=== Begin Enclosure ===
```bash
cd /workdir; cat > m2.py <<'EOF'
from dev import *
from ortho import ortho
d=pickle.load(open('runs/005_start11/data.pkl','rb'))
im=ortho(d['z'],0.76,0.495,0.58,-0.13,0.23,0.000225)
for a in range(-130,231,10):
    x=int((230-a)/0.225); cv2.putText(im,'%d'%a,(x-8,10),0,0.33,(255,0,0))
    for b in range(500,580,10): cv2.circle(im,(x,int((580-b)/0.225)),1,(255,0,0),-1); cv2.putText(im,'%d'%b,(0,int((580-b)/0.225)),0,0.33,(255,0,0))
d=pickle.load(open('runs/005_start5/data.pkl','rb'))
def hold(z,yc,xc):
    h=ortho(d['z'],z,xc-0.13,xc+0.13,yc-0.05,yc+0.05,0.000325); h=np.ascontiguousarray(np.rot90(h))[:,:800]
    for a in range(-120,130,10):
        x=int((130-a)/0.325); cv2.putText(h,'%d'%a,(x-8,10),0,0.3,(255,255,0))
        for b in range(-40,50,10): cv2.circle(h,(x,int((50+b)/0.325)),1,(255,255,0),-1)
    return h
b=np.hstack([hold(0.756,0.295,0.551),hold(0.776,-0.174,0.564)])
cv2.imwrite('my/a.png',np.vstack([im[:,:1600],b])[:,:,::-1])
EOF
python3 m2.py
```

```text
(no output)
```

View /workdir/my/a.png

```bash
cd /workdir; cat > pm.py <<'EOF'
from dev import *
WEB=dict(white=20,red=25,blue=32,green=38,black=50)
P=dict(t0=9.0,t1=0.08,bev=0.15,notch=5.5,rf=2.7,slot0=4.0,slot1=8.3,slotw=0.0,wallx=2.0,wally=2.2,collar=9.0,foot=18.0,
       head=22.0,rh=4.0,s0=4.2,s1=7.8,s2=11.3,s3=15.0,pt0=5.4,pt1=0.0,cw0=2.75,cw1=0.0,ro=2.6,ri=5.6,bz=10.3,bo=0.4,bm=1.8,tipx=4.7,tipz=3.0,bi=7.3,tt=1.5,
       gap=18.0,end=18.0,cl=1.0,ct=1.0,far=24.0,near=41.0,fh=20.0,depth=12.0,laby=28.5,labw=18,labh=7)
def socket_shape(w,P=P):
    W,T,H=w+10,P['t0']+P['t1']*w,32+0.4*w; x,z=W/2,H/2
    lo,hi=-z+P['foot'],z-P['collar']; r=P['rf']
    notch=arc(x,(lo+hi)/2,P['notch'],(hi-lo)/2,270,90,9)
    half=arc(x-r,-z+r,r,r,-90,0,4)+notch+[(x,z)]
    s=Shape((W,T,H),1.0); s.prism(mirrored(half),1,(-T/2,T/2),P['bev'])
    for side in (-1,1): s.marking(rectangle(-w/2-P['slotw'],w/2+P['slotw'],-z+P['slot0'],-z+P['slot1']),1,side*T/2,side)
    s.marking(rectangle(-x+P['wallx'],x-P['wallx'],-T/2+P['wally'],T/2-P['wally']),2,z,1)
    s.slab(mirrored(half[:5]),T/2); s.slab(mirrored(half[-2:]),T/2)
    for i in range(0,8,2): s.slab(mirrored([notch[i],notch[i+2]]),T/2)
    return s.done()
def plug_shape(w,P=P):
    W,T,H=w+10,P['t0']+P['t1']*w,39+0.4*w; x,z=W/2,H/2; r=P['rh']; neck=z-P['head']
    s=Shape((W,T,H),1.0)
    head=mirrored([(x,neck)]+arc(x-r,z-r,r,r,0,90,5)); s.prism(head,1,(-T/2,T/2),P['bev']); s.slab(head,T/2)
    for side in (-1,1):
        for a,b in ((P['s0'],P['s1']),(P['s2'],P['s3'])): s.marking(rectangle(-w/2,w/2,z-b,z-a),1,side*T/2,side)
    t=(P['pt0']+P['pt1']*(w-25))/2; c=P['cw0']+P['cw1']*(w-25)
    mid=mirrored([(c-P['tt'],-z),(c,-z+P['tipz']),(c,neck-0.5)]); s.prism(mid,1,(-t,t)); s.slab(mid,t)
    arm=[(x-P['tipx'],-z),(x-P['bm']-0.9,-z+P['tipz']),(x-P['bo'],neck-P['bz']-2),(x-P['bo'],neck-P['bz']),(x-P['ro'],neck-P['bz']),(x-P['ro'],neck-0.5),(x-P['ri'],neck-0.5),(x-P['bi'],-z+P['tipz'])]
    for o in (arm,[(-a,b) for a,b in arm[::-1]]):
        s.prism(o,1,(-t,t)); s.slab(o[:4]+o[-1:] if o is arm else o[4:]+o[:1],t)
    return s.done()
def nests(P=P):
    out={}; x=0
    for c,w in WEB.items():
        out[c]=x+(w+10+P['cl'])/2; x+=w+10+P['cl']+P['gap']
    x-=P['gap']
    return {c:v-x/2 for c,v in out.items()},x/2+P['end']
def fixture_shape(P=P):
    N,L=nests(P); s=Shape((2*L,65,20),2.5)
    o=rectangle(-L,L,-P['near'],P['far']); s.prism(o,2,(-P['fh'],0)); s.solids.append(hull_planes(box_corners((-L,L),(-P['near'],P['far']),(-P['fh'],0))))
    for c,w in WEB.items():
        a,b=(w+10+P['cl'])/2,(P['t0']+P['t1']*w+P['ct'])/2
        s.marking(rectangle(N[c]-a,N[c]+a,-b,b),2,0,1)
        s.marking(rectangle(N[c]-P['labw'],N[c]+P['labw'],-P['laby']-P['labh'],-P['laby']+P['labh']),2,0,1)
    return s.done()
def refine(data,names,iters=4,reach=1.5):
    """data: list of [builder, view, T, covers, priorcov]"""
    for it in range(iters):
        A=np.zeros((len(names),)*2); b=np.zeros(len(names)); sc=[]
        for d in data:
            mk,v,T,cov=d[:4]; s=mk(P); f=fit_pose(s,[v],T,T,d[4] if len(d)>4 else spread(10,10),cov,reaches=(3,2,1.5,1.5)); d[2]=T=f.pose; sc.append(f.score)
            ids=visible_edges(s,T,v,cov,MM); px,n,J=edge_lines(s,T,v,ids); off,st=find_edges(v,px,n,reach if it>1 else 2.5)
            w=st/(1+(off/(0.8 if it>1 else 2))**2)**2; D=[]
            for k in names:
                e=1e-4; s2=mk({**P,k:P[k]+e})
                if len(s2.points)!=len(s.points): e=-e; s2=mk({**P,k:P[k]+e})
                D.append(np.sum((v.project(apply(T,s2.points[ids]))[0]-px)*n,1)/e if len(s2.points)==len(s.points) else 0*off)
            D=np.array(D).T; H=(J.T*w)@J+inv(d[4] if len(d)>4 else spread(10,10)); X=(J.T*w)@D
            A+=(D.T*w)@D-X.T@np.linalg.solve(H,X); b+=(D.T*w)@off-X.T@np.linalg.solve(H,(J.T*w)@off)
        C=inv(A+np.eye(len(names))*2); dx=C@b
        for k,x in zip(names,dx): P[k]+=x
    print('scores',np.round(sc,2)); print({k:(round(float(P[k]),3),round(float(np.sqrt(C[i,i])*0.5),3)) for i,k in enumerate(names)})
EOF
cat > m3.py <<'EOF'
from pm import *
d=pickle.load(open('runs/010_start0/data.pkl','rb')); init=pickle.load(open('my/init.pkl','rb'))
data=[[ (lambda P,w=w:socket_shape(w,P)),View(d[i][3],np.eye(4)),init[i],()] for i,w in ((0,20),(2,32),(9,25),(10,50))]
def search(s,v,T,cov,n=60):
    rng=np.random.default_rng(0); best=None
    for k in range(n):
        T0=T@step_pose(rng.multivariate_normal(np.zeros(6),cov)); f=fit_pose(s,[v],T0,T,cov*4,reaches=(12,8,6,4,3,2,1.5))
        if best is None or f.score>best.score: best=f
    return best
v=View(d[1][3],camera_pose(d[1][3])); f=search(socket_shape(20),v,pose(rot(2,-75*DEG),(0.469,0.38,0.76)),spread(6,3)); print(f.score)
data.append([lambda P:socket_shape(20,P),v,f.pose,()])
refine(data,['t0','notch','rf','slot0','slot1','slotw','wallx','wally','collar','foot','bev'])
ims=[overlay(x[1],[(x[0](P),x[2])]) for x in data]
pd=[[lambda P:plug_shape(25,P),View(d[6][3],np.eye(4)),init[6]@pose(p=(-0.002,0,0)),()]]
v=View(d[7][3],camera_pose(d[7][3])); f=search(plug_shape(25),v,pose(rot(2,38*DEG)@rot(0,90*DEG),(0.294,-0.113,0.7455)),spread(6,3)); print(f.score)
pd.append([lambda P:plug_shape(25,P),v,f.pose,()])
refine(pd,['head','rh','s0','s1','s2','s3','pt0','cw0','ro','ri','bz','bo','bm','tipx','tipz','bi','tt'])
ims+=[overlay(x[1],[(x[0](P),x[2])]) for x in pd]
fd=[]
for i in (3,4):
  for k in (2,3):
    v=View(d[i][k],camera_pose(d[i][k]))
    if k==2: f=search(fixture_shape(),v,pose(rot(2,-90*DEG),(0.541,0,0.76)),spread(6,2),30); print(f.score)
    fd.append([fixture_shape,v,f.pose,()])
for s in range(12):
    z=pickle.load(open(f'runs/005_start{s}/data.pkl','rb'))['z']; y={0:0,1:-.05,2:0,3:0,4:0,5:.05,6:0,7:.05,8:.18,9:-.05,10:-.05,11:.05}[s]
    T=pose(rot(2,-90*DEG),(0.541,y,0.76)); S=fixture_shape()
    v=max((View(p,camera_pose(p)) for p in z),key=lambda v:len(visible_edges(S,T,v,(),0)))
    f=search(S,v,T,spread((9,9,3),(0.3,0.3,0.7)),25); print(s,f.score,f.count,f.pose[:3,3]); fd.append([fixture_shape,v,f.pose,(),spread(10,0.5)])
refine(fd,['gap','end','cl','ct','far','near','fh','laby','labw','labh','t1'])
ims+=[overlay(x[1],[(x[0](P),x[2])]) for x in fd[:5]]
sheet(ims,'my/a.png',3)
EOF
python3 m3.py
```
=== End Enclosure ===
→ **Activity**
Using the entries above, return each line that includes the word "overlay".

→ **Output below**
ims=[overlay(x[1],[(x[0](P),x[2])]) for x in data]
ims+=[overlay(x[1],[(x[0](P),x[2])]) for x in pd]
ims+=[overlay(x[1],[(x[0](P),x[2])]) for x in fd[:5]]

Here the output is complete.